1. Refrigeration apparatus comprising, a compressor motor, an evaporator temperature monitoring sensor, defrosting heating means, actuator means responsive to the temperature of said sensor having first and second displacement ranges with first and second limiting positions corresponding to predetermined lower and upper temperatures, first and second switch means sequentially operated by said actuator means at said lower and upper temperatures, said first switch means being in series with said motor and being cyclically operable within said first displacement range, said second switch means operated by said actuator means at said upper limiting position, counter means having a counting input connected to said first switch means and a reset input connected to said second switch means, interrupter switch means in series with said first switch means and said motor, said counter means being operable to open said interrupter switch means to stop said motor and activate said defrosting heating means after the occurrence of a predetermined count on said counting input, and said counter means being resettable upon said reset input thereof being activated by said second switch means to close said interrupter switch means to start said motor and deactivate said defrosting heating means.

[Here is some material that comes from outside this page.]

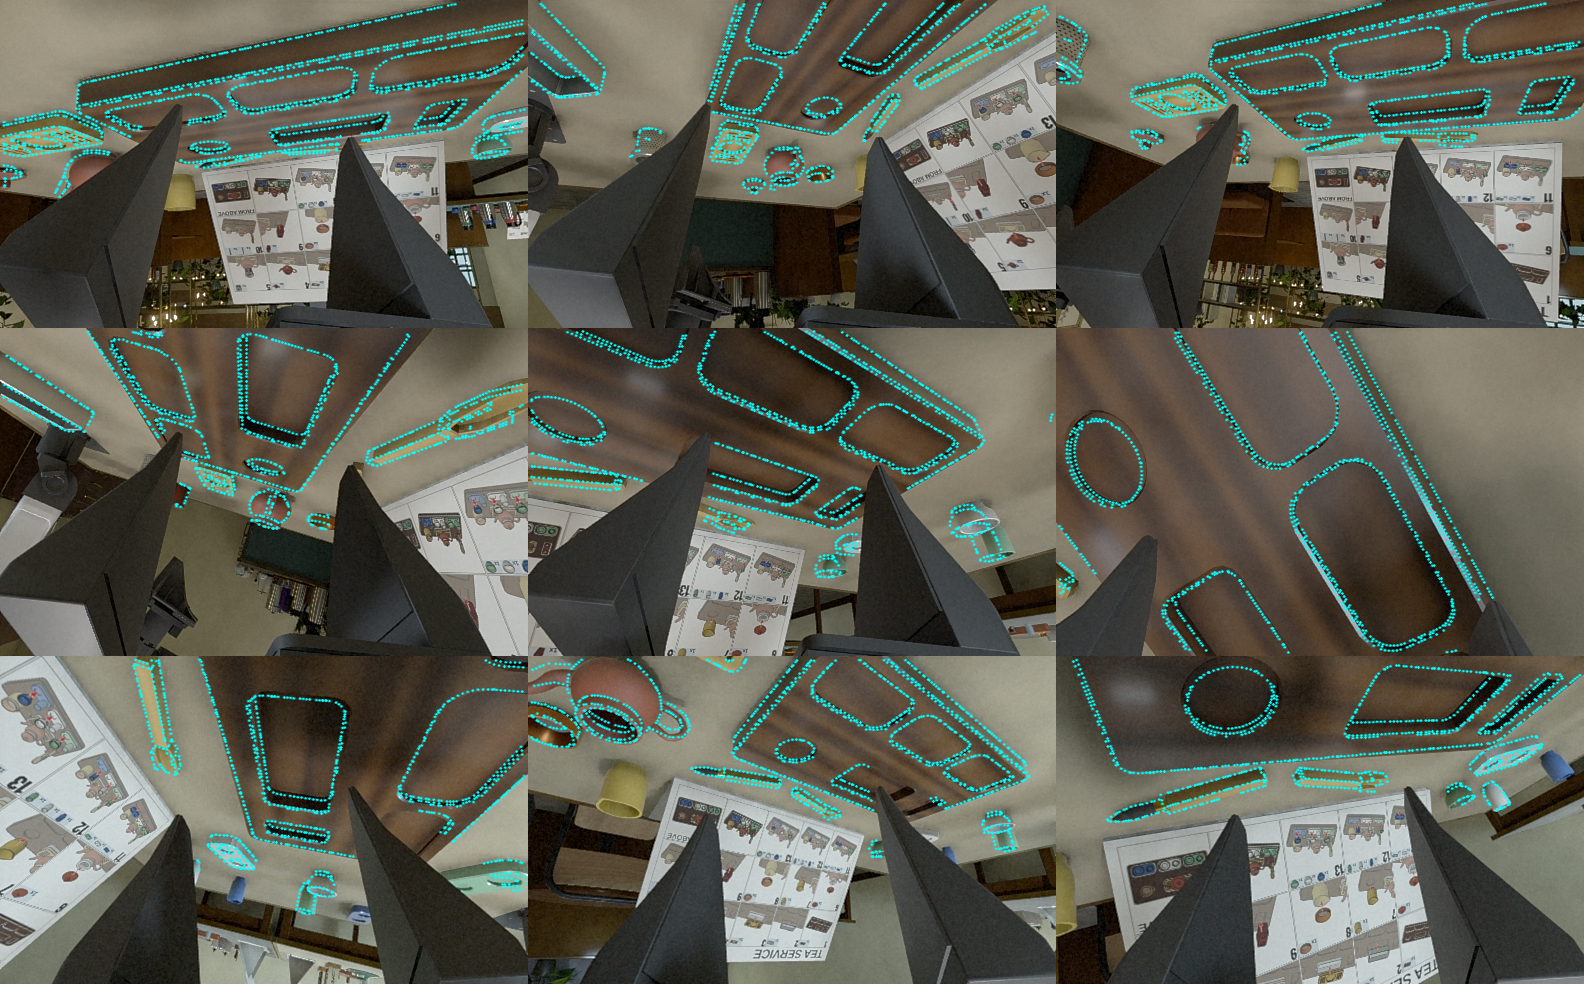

2. Refrigeration apparatus according to claim 1 including resilient means for controlling the displacement of said switch actuator means comprising first and second springs and coupling means connecting said springs, said first spring being connected to first fixed abutment means and said second spring being connected to said switch actuator means, said first spring being arranged to be more yieldable than said second spring to be effective for controlling said switch actuator first displacement range, a second fixed abutment engageable with said coupling means to provide a fixed limit for said switch actuator means first displacement range and to allow said second spring to be effective for controlling said switch means second displacement range.